The door swings open so hard that Alex nearly loses a leg. Benny, that boy from the octagon, steps in with a bruised face and zero fucks about the fact he should knock before entering. “Here it is. Her daddy, the chief, and the Bishops. This is where the real shit is being discussed.”
“Get out, kid.” Alex stands and tries to turn the boy away. “You’re not part of this.”
“Fuck I’m not.” He turns and slams the door at his back, and without invitation, he leans against the same wall Aiden does and slides down until they sit side by side.
“I’m here, and there’s not a damn thing you can do to remove me.
I will snap your fucking necks if you try, so keep talking, catch me up, and then we find her. ”

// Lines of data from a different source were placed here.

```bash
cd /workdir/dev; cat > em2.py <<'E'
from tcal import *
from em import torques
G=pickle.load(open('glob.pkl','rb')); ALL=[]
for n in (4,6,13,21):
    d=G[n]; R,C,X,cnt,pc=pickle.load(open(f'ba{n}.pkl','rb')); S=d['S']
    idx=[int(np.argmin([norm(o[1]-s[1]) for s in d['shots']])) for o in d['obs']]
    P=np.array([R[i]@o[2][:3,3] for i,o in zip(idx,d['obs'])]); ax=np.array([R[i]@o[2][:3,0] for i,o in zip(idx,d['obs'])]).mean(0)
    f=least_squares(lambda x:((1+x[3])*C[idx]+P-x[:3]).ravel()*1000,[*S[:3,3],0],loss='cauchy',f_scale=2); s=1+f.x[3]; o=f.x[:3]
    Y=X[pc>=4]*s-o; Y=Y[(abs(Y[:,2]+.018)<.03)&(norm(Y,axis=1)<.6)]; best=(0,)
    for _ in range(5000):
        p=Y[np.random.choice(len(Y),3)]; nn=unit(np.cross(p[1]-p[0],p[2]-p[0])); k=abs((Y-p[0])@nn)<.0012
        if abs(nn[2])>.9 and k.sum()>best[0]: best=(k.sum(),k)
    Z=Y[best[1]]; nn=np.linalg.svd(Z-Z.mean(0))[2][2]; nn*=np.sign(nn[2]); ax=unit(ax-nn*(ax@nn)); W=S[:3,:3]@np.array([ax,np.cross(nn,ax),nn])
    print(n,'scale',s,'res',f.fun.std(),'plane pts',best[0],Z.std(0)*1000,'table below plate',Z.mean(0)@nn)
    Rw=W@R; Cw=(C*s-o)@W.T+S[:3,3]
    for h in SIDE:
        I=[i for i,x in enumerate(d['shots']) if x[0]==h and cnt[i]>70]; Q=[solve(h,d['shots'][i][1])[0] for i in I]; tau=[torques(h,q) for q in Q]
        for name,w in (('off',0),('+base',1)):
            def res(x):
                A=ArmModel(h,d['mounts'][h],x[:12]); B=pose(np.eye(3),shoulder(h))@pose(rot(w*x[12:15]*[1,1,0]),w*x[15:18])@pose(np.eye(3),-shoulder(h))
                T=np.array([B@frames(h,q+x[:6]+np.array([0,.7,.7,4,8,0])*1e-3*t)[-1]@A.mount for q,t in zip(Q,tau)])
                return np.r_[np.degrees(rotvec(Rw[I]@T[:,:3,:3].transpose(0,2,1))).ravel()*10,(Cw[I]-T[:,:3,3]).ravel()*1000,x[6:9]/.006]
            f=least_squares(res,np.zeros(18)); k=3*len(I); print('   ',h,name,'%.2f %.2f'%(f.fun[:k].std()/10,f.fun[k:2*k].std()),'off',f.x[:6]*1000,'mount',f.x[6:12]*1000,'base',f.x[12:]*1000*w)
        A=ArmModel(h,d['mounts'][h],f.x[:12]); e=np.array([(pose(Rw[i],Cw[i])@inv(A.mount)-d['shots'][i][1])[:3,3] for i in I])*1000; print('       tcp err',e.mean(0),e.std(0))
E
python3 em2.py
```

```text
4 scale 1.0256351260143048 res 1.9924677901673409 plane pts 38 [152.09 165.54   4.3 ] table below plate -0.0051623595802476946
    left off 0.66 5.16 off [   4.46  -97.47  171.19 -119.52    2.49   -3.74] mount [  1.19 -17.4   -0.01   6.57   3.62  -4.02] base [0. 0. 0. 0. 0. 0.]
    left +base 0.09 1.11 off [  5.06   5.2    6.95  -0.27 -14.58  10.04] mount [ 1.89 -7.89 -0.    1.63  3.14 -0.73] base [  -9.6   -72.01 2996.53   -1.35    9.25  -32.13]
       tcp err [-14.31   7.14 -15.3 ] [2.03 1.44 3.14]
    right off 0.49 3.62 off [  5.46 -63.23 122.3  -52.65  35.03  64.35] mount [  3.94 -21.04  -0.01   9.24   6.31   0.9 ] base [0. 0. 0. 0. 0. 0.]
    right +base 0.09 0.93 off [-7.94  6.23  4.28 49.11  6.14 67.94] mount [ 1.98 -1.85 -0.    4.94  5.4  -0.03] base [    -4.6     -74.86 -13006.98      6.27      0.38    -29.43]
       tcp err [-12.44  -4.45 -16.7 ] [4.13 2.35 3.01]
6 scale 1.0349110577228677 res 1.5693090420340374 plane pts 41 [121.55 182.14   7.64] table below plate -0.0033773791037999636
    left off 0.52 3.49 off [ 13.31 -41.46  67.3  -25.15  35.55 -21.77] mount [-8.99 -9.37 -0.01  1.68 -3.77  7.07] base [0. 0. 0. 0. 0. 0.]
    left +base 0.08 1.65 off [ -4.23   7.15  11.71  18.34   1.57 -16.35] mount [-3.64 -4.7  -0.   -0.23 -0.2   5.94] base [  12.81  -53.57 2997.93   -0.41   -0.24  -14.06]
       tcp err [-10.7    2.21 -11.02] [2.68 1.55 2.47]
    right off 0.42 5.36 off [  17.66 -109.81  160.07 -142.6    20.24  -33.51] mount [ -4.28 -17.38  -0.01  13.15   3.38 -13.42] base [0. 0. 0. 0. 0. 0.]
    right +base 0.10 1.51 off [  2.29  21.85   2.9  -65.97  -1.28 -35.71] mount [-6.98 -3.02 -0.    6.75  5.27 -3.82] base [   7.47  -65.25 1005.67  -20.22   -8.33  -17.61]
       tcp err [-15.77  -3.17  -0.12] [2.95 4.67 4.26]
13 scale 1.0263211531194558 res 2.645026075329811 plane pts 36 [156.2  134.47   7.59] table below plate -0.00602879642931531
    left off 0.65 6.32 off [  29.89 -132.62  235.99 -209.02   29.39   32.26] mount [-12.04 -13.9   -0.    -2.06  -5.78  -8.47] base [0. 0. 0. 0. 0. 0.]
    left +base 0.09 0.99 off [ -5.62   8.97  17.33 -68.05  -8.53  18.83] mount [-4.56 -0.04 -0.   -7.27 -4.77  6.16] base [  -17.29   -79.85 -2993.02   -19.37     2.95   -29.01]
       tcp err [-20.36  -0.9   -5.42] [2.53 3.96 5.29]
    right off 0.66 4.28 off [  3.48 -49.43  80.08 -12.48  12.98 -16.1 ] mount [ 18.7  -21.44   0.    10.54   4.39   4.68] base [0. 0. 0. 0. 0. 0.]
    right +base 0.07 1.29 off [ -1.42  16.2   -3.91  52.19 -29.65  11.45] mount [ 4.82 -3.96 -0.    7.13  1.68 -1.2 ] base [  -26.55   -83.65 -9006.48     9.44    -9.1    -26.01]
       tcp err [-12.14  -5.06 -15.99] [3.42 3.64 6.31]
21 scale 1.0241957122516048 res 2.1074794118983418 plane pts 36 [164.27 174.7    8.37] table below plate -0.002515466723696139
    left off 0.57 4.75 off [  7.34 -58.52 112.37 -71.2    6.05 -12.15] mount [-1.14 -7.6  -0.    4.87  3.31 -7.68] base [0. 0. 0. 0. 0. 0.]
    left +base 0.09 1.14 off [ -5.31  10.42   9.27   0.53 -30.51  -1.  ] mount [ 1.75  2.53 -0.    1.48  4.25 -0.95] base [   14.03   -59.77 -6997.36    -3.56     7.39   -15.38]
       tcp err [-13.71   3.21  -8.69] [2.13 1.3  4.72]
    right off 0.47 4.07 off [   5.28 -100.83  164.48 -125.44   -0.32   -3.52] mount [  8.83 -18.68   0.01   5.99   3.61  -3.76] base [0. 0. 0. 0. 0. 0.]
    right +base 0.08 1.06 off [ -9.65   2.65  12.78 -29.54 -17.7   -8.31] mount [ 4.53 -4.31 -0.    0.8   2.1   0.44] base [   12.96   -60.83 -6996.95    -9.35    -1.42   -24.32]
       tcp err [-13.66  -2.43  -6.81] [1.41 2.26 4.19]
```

Aiden’s eyes, glassy and on the brink of tears, come up and look at the boy.
He studies the teen as though in search of faults.
The instinctual thing to say is that he’s a kid, and to go away.
But instead, Aiden and Ben’s eyes meet, and after a moment, Aiden nods and looks back into his lap. “He’ll be with me. I’ll watch him.”
“Alright. Let’s break.” Kane claps his hands. “Hotel first. And while we do that, Soph needs to find the Hayes sisters. We know who they are, we know their names, and we know they’re with Olly, so they’ll be easier to track than he is.”
“I can do that and run.” She leaves her laptop behind, but snatches a Griffin cell from her pocket and goes to work. “Let’s go.”